На все вопросы Грегорио отвечает медленно, подолгу вспоминая старые времена:
- Ваш покорный слуга появился на свет на Канарах, в июле 1897 года. Когда мне было шесть лет, моя семья на парусном судне отправилась на Кубу. Нас, канарцев, тут многие тысячи. Кубинцы сами рождаются и умирают на острове, но если вы услышите слово "островитянин", то знайте, что речь идет о выходце с Канарских островов.
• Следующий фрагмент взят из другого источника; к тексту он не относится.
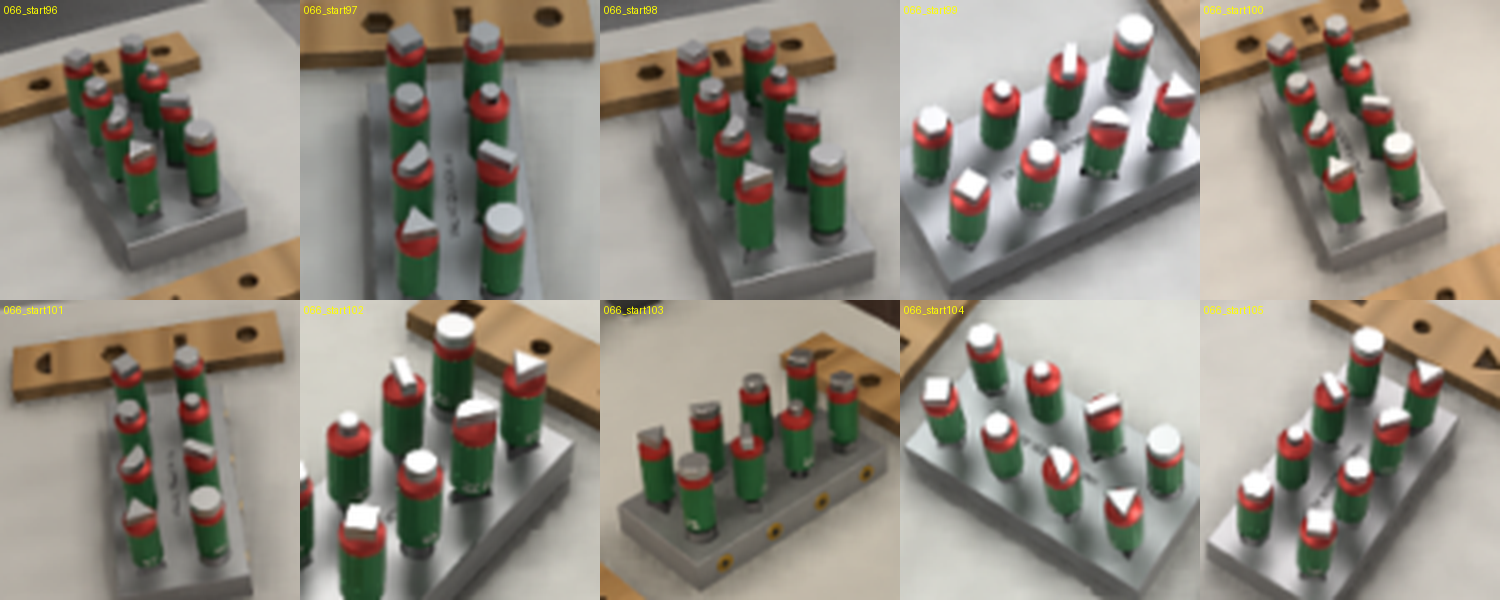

Пока мы тихим ходом добирались до Кубы, отец умер, и в Гавану я приплыл сиротой. Матери пришлось отдать меня в детский приют. С малых лет ошивался в порту, помогал рыбакам, потому и сам стал рыбачить. С Папой мы познакомились в двадцатые годы, избороздили с ним все побережье Кубы. Ловили сначала "Большую Рыбу", как Папа называл голубых марлинов, а потом искали германские подводные лодки. После смерти Папы я получил от него в наследство вот эту яхту и отдал ее в музей, поставил ее на вечный прикол.
Старик еще долго рассказывал о своих морских похождениях с Хемингуэем, но меня куда больше интересовало другое. Наконец я не выдержал и спросил:
- Грегорио, а Папа крепко выпивал?
- Никогда он пьяницей не был, просто стакан у него в руке всегда был полным.